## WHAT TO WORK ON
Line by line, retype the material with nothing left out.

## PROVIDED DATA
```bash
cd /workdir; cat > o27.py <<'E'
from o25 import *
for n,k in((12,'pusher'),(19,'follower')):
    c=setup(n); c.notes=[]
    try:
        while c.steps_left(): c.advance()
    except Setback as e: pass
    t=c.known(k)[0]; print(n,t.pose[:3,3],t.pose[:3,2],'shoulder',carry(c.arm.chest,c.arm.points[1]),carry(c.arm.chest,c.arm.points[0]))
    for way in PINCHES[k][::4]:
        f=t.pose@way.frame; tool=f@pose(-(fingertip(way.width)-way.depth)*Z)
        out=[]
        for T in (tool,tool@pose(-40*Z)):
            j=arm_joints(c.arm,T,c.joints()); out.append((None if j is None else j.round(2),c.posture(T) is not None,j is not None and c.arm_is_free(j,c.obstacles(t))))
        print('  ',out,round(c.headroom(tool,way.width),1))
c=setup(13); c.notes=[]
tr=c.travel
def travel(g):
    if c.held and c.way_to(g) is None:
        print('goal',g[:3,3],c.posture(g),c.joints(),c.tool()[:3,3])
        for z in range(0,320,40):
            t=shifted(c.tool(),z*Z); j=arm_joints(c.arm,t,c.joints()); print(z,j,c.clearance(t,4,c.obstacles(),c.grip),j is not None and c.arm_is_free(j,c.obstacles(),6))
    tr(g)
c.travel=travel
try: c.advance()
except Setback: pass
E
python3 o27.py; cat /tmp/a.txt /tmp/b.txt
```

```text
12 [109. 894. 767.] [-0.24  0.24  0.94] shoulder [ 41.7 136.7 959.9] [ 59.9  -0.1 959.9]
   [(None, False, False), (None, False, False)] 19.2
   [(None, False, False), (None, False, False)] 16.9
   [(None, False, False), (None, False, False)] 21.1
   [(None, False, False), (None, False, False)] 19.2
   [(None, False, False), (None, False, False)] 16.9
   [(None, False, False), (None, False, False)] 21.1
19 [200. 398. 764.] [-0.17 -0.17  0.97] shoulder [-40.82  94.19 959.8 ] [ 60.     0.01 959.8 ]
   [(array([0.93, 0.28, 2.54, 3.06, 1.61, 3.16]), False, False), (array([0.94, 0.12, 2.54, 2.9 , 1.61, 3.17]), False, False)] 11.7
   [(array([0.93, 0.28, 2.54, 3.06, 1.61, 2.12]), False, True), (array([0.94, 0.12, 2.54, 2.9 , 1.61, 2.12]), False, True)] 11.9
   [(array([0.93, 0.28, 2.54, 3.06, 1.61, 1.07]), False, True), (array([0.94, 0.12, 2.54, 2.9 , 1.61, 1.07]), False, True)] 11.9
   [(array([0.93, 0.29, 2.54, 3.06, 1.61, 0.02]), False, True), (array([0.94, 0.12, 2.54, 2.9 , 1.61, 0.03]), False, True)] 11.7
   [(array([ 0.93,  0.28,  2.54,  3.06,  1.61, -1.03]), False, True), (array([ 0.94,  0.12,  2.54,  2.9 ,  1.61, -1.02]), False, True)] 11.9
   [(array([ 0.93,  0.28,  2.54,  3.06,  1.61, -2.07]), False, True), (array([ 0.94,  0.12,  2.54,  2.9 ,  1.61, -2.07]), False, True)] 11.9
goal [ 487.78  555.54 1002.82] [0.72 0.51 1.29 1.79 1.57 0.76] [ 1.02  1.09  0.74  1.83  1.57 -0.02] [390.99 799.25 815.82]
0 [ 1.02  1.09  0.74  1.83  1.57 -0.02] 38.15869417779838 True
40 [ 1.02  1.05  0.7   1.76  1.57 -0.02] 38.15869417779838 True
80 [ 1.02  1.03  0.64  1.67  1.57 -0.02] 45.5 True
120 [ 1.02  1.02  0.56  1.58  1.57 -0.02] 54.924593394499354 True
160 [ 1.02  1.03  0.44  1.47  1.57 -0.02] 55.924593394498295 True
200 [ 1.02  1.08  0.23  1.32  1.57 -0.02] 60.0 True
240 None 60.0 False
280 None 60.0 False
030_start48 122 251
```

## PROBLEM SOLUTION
```bash
cd /workdir; cat > o27.py <<'E'
from o25 import *
for n,k in((12,'pusher'),(19,'follower')):
    c=setup(n); c.notes=[]
    try:
        while c.steps_left(): c.advance()
    except Setback as e: pass
    t=c.known(k)[0]; print(n,t.pose[:3,3],t.pose[:3,2],'shoulder',carry(c.arm.chest,c.arm.points[1]),carry(c.arm.chest,c.arm.points[0]))
    for way in PINCHES[k][::4]:
        f=t.pose@way.frame; tool=f@pose(-(fingertip(way.width)-way.depth)*Z)
        out=[]
        for T in (tool,tool@pose(-40*Z)):
            j=arm_joints(c.arm,T,c.joints()); out.append((None if j is None else j.round(2),c.posture(T) is not None,j is not None and c.arm_is_free(j,c.obstacles(t))))
        print('  ',out,round(c.headroom(tool,way.width),1))
c=setup(13); c.notes=[]
tr=c.travel
def travel(g):
    if c.held and c.way_to(g) is None:
        print('goal',g[:3,3],c.posture(g),c.joints(),c.tool()[:3,3])
        for z in range(0,320,40):
            t=shifted(c.tool(),z*Z); j=arm_joints(c.arm,t,c.joints()); print(z,j,c.clearance(t,4,c.obstacles(),c.grip),j is not None and c.arm_is_free(j,c.obstacles(),6))
    tr(g)
c.travel=travel
try: c.advance()
except Setback: pass
E
python3 o27.py; cat /tmp/a.txt /tmp/b.txt
```

```text
12 [109. 894. 767.] [-0.24  0.24  0.94] shoulder [ 41.7 136.7 959.9] [ 59.9  -0.1 959.9]
   [(None, False, False), (None, False, False)] 19.2
   [(None, False, False), (None, False, False)] 16.9
   [(None, False, False), (None, False, False)] 21.1
   [(None, False, False), (None, False, False)] 19.2
   [(None, False, False), (None, False, False)] 16.9
   [(None, False, False), (None, False, False)] 21.1
19 [200. 398. 764.] [-0.17 -0.17  0.97] shoulder [-40.82  94.19 959.8 ] [ 60.     0.01 959.8 ]
   [(array([0.93, 0.28, 2.54, 3.06, 1.61, 3.16]), False, False), (array([0.94, 0.12, 2.54, 2.9 , 1.61, 3.17]), False, False)] 11.7
   [(array([0.93, 0.28, 2.54, 3.06, 1.61, 2.12]), False, True), (array([0.94, 0.12, 2.54, 2.9 , 1.61, 2.12]), False, True)] 11.9
   [(array([0.93, 0.28, 2.54, 3.06, 1.61, 1.07]), False, True), (array([0.94, 0.12, 2.54, 2.9 , 1.61, 1.07]), False, True)] 11.9
   [(array([0.93, 0.29, 2.54, 3.06, 1.61, 0.02]), False, True), (array([0.94, 0.12, 2.54, 2.9 , 1.61, 0.03]), False, True)] 11.7
   [(array([ 0.93,  0.28,  2.54,  3.06,  1.61, -1.03]), False, True), (array([ 0.94,  0.12,  2.54,  2.9 ,  1.61, -1.02]), False, True)] 11.9
   [(array([ 0.93,  0.28,  2.54,  3.06,  1.61, -2.07]), False, True), (array([ 0.94,  0.12,  2.54,  2.9 ,  1.61, -2.07]), False, True)] 11.9
goal [ 487.78  555.54 1002.82] [0.72 0.51 1.29 1.79 1.57 0.76] [ 1.02  1.09  0.74  1.83  1.57 -0.02] [390.99 799.25 815.82]
0 [ 1.02  1.09  0.74  1.83  1.57 -0.02] 38.15869417779838 True
40 [ 1.02  1.05  0.7   1.76  1.57 -0.02] 38.15869417779838 True
80 [ 1.02  1.03  0.64  1.67  1.57 -0.02] 45.5 True
120 [ 1.02  1.02  0.56  1.58  1.57 -0.02] 54.924593394499354 True
160 [ 1.02  1.03  0.44  1.47  1.57 -0.02] 55.924593394498295 True
200 [ 1.02  1.08  0.23  1.32  1.57 -0.02] 60.0 True
240 None 60.0 False
280 None 60.0 False
030_start48 122 251
```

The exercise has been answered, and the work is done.